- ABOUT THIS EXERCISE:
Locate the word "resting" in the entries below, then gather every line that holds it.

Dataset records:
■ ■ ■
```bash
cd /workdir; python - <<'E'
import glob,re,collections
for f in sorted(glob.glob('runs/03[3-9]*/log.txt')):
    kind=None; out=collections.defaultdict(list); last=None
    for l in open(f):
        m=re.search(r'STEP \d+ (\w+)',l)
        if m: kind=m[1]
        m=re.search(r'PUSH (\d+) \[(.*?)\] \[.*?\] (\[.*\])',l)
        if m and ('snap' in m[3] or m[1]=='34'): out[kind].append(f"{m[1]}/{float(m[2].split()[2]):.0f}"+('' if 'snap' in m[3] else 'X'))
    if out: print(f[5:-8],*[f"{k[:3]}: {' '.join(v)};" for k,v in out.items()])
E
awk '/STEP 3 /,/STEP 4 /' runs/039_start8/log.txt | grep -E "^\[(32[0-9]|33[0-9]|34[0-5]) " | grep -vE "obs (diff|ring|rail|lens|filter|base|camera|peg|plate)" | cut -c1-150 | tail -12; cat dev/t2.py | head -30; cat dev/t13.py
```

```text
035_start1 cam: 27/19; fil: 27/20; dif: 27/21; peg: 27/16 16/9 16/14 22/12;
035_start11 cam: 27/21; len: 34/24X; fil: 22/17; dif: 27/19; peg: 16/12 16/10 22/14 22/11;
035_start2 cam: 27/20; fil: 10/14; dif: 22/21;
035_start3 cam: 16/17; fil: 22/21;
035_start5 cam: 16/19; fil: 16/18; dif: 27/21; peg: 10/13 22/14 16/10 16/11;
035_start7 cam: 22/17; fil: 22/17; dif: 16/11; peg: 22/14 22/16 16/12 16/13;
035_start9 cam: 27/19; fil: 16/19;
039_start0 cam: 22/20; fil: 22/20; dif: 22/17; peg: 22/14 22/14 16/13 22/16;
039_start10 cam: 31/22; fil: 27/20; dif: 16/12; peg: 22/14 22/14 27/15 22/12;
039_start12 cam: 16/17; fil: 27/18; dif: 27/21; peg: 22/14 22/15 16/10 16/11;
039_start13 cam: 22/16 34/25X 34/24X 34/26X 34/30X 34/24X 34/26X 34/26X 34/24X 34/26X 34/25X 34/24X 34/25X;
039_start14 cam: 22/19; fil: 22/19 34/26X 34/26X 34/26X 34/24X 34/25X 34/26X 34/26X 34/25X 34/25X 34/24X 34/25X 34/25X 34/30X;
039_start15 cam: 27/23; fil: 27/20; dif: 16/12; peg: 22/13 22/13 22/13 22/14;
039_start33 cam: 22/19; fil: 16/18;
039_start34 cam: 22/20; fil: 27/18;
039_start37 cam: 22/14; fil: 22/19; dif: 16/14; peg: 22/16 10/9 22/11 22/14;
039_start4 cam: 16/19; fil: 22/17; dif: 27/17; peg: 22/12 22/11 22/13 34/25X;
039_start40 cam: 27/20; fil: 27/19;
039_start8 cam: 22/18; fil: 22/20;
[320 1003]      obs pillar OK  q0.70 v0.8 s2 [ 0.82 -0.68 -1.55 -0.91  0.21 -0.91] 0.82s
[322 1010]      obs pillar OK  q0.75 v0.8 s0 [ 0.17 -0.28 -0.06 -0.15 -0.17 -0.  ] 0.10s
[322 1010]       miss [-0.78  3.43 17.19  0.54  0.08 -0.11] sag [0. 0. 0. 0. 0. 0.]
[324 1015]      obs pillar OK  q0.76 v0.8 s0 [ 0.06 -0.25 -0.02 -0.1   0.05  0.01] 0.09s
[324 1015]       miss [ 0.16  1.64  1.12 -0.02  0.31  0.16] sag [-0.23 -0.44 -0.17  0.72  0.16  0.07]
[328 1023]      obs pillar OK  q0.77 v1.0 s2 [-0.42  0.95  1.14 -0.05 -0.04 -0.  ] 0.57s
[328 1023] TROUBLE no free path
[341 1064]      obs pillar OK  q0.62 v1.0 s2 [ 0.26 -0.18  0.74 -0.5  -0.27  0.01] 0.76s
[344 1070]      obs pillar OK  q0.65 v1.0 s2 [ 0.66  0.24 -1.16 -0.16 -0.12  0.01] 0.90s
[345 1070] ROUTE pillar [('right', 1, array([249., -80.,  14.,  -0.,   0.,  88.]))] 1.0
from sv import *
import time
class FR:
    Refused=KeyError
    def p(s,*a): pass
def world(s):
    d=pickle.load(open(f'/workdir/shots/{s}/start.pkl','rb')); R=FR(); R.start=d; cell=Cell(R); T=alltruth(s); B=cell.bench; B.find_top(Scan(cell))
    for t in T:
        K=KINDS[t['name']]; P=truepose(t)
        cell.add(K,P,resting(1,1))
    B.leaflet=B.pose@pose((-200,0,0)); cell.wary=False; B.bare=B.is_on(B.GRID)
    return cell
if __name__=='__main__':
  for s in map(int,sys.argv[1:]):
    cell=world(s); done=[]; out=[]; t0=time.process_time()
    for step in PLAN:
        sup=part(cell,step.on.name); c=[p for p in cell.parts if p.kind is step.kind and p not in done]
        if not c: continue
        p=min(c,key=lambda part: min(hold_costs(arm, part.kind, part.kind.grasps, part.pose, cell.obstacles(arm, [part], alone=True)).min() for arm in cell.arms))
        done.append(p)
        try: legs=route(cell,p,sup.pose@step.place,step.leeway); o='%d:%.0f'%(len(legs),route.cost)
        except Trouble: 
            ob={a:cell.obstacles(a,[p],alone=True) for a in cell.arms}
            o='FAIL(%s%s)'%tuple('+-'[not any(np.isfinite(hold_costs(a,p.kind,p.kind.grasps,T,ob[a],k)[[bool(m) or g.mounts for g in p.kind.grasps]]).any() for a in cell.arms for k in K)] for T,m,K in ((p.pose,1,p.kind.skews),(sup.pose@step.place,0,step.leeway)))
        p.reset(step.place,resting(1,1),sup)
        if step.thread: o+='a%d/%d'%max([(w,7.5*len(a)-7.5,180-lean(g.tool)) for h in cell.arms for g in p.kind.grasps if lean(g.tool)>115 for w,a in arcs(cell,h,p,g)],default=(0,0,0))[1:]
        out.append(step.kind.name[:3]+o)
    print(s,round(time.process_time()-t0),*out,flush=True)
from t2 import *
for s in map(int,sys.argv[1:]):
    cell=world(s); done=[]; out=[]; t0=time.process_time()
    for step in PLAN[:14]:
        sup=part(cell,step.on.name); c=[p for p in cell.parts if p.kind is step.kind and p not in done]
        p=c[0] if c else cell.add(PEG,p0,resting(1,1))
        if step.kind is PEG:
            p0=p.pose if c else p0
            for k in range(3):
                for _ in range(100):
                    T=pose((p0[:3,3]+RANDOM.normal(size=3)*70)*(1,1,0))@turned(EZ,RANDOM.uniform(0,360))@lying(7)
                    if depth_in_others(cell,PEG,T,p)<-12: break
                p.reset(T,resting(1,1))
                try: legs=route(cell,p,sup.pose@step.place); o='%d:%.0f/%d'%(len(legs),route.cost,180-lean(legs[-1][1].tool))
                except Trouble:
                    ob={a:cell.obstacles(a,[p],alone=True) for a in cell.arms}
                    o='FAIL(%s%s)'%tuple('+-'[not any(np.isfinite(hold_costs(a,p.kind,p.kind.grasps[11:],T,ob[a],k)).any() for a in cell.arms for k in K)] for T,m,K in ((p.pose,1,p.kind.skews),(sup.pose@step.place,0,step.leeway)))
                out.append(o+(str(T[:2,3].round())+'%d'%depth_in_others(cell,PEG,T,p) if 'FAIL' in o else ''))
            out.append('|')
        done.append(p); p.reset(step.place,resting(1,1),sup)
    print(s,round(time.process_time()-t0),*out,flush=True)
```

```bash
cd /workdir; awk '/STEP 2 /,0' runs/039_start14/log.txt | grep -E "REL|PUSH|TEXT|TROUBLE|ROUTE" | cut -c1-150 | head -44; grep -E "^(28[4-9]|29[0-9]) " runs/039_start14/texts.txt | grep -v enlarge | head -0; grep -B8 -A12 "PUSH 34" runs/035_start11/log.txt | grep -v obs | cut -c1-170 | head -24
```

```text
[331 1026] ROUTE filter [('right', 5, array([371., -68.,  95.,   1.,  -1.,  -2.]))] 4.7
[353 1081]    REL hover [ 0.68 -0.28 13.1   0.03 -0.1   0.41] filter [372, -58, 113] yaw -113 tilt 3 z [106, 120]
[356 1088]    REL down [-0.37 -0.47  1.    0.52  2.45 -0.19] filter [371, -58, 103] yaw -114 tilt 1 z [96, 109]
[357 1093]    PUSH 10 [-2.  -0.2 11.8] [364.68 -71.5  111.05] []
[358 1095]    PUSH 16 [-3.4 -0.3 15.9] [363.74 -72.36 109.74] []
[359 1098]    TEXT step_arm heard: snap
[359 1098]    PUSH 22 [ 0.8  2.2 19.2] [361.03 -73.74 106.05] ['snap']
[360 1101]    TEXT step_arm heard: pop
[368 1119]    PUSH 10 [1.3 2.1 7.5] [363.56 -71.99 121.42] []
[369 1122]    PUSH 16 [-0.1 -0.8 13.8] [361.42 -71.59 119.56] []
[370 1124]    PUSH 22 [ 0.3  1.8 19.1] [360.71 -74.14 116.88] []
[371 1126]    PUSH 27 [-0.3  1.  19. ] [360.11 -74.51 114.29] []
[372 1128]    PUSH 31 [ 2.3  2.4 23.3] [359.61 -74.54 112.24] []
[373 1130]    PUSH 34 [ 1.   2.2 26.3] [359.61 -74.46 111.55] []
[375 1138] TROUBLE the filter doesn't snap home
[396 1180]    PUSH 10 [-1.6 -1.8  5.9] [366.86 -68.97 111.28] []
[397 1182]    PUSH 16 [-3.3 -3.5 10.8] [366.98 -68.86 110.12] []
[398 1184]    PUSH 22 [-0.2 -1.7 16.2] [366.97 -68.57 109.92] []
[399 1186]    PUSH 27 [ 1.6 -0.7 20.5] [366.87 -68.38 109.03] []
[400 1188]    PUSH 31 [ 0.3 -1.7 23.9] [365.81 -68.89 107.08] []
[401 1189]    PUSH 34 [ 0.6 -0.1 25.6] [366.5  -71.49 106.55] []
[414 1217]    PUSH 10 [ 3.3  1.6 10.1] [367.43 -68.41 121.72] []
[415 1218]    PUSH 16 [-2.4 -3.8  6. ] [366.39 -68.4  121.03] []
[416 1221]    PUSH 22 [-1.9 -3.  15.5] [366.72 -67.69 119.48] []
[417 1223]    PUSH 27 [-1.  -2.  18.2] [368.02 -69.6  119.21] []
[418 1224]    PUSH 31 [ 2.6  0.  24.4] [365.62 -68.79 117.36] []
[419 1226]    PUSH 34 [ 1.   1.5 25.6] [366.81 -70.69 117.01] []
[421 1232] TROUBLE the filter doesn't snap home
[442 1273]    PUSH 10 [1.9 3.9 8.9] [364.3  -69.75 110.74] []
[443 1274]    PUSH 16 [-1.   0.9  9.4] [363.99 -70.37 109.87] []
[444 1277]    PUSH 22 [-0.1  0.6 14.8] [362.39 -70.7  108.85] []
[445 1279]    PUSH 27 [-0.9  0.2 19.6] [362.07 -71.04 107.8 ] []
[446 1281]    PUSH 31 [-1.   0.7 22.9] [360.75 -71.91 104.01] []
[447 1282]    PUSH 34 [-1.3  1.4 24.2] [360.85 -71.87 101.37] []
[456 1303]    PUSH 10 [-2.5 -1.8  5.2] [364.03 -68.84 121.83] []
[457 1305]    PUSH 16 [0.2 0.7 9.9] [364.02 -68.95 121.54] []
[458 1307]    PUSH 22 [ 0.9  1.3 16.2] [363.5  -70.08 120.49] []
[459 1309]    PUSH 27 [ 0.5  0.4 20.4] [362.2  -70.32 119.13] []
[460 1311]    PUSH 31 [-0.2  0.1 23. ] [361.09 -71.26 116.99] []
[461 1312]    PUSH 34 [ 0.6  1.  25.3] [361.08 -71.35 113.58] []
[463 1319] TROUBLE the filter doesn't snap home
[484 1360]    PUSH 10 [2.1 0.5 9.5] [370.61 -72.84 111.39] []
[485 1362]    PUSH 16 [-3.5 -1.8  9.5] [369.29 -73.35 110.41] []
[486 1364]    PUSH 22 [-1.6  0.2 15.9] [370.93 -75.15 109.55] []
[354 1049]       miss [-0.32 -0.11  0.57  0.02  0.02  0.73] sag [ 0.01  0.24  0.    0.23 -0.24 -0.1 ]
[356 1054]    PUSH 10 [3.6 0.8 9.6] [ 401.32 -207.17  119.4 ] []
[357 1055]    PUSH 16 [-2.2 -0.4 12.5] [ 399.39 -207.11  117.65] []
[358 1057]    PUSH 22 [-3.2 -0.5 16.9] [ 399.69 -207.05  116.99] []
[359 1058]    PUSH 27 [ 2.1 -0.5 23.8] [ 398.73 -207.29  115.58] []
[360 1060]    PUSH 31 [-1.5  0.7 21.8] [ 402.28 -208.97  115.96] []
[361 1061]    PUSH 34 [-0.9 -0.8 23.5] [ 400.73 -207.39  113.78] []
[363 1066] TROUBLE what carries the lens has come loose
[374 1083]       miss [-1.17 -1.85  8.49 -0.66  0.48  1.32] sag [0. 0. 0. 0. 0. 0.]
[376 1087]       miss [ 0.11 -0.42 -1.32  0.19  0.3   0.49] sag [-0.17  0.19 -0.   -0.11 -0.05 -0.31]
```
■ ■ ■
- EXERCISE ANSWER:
        cell.add(K,P,resting(1,1))
        p.reset(step.place,resting(1,1),sup)
        p=c[0] if c else cell.add(PEG,p0,resting(1,1))
                p.reset(T,resting(1,1))
        done.append(p); p.reset(step.place,resting(1,1),sup)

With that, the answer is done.